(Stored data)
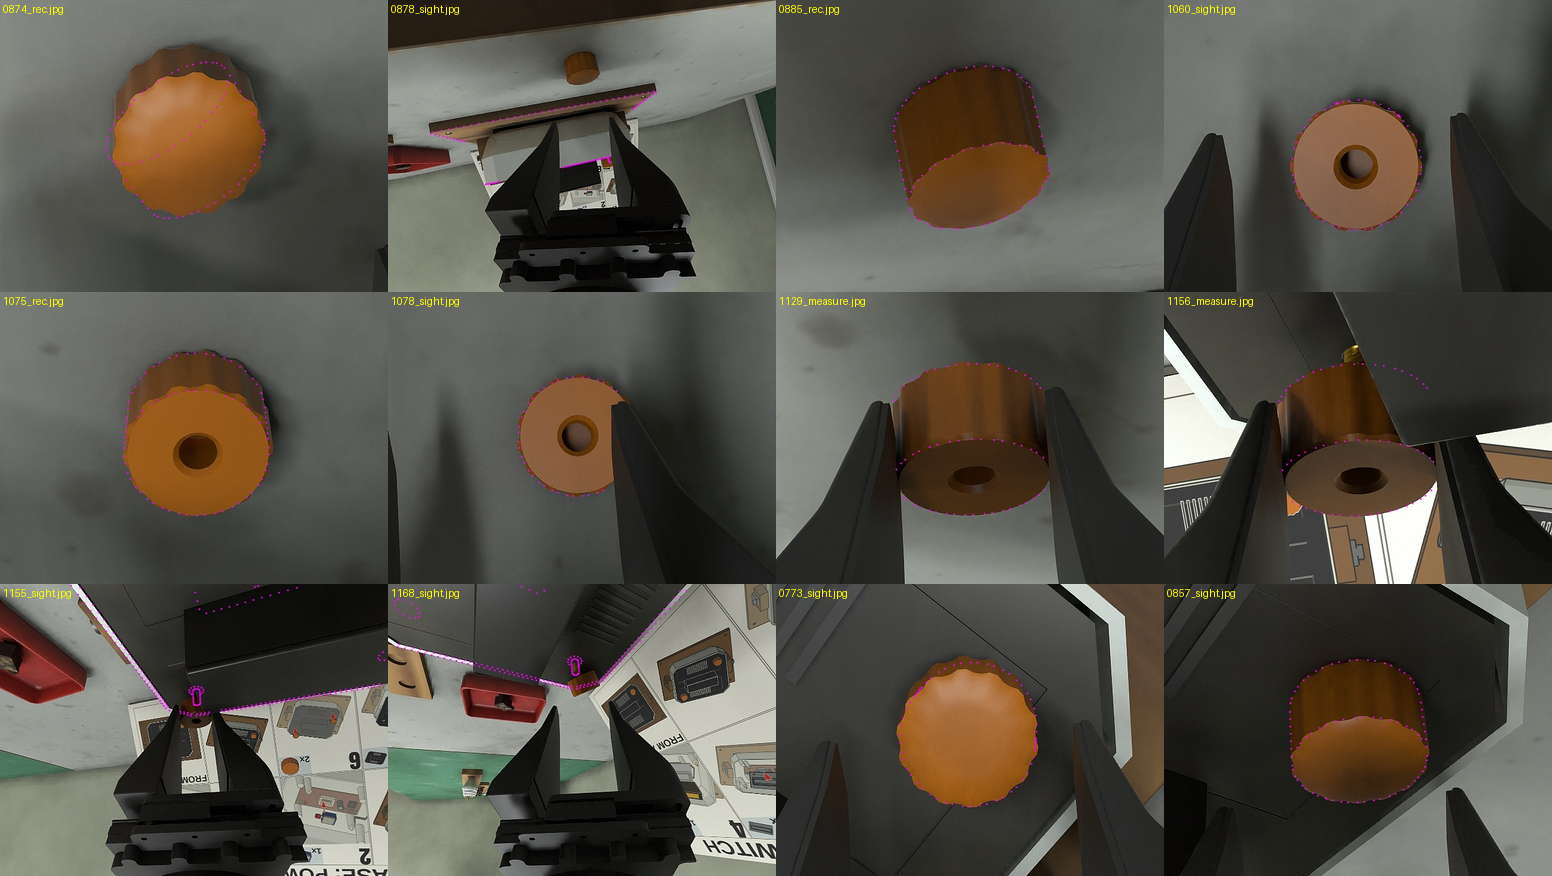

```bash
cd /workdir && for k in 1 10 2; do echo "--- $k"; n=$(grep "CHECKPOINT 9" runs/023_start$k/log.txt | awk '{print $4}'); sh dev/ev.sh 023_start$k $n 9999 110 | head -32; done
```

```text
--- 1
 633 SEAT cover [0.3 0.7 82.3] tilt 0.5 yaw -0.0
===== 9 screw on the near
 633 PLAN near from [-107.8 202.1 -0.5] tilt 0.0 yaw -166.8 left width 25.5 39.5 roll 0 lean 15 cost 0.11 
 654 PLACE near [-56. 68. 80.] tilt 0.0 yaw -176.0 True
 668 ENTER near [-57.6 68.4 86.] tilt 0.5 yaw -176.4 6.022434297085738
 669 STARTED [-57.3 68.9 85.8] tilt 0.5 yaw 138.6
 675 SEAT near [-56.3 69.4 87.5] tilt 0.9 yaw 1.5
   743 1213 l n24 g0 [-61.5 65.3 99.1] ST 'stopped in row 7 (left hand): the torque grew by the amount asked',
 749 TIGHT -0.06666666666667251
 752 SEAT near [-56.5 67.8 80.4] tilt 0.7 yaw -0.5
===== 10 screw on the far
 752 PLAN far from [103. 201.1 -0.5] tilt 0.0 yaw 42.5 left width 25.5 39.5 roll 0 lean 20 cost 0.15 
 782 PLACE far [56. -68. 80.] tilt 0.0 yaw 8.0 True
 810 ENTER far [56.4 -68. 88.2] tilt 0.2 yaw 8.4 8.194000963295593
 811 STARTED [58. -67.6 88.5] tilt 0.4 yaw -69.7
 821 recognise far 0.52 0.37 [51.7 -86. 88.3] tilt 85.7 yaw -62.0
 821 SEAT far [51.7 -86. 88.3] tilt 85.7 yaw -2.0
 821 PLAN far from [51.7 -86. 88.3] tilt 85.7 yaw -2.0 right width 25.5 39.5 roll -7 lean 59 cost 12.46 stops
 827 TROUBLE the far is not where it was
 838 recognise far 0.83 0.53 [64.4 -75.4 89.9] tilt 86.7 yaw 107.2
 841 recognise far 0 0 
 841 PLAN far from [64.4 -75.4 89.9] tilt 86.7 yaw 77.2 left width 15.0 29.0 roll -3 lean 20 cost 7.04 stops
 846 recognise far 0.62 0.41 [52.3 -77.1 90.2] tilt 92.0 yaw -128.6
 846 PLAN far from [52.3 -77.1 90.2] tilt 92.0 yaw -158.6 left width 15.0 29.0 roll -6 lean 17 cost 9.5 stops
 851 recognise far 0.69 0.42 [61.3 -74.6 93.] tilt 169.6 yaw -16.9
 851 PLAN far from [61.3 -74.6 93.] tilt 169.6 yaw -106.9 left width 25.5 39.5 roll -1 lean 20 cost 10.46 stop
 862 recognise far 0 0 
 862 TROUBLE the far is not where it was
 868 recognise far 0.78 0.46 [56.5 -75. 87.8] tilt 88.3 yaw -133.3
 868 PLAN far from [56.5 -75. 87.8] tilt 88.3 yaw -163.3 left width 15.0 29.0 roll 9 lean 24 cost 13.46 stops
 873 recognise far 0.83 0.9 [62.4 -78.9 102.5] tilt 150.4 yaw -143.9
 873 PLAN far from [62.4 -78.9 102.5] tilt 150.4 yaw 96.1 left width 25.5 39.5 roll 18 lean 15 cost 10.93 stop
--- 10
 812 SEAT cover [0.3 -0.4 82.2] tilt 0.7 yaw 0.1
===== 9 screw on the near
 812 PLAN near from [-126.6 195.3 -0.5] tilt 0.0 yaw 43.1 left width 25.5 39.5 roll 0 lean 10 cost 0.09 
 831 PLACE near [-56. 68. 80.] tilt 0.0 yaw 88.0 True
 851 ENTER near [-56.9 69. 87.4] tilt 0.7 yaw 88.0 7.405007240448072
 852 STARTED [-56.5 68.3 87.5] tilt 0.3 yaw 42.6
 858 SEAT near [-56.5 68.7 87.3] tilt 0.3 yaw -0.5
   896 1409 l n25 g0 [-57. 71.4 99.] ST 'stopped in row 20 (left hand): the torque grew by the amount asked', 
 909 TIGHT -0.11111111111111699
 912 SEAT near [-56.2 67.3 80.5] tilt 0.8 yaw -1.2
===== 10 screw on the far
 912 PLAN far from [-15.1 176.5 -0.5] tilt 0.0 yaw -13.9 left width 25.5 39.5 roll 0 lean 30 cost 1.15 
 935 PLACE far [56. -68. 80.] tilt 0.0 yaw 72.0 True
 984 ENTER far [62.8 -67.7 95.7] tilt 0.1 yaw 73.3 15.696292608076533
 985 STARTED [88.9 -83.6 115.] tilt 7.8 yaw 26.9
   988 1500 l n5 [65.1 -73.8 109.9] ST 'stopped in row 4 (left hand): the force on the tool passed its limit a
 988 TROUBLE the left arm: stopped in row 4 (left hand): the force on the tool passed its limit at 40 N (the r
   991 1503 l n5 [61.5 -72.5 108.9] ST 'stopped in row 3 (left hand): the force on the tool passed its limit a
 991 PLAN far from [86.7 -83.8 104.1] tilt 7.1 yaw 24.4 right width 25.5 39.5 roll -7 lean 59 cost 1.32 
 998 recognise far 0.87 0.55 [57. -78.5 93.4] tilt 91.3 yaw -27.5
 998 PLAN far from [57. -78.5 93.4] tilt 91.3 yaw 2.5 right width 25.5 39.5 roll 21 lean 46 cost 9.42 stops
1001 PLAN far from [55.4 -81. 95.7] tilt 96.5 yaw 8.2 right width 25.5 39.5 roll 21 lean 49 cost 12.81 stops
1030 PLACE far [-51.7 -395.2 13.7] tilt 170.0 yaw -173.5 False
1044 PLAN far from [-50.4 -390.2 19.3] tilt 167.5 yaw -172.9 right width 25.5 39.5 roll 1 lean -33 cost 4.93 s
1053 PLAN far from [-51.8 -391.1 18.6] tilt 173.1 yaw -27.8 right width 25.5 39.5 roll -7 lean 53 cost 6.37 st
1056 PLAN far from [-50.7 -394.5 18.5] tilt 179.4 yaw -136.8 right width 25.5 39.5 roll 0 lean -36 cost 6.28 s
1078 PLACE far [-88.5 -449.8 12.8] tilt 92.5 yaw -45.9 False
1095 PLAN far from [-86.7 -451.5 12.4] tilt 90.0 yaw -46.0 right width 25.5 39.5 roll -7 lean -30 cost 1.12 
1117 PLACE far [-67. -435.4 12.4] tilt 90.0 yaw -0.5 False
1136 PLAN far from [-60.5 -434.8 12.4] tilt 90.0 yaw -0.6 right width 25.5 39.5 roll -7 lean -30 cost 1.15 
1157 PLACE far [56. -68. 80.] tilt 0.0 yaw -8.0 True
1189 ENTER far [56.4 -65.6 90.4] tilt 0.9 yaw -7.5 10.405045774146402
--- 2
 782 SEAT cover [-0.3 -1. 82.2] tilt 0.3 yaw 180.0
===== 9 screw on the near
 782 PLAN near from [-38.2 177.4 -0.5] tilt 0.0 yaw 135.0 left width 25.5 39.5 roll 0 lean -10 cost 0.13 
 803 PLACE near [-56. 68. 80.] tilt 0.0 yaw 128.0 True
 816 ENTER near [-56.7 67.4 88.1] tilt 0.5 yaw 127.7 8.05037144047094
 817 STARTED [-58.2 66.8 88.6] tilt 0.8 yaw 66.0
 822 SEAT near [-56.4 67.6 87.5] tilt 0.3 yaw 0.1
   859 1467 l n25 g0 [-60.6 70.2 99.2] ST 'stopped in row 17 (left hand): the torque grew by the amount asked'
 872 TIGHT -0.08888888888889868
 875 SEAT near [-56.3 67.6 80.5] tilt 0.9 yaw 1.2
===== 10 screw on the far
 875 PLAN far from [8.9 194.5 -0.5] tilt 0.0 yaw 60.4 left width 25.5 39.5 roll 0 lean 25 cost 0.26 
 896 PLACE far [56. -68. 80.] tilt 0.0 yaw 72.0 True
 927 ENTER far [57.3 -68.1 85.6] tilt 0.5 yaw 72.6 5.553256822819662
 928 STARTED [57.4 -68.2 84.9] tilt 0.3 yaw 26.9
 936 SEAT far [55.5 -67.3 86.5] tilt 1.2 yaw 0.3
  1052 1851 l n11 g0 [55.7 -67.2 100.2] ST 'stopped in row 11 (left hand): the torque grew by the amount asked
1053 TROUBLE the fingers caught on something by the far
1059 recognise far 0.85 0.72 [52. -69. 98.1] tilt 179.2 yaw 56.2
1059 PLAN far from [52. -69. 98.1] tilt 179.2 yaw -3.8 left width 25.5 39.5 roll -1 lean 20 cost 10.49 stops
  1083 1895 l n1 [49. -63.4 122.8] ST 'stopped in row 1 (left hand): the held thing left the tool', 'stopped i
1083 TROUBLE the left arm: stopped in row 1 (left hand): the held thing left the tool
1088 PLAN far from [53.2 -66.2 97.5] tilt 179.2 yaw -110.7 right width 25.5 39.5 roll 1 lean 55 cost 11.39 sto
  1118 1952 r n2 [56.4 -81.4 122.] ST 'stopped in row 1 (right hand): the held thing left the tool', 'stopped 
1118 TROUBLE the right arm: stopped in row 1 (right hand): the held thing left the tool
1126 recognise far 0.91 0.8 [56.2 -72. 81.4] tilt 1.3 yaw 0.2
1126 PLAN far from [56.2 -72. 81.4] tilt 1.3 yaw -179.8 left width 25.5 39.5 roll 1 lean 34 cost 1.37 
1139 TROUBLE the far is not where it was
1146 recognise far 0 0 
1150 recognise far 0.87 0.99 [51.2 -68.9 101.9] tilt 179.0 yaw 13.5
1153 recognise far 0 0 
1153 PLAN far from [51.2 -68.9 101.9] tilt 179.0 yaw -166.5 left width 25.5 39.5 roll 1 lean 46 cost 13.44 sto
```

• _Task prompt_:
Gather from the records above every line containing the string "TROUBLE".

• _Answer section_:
 827 TROUBLE the far is not where it was
 862 TROUBLE the far is not where it was
 988 TROUBLE the left arm: stopped in row 4 (left hand): the force on the tool passed its limit at 40 N (the r
1053 TROUBLE the fingers caught on something by the far
1083 TROUBLE the left arm: stopped in row 1 (left hand): the held thing left the tool
1118 TROUBLE the right arm: stopped in row 1 (right hand): the held thing left the tool
1139 TROUBLE the far is not where it was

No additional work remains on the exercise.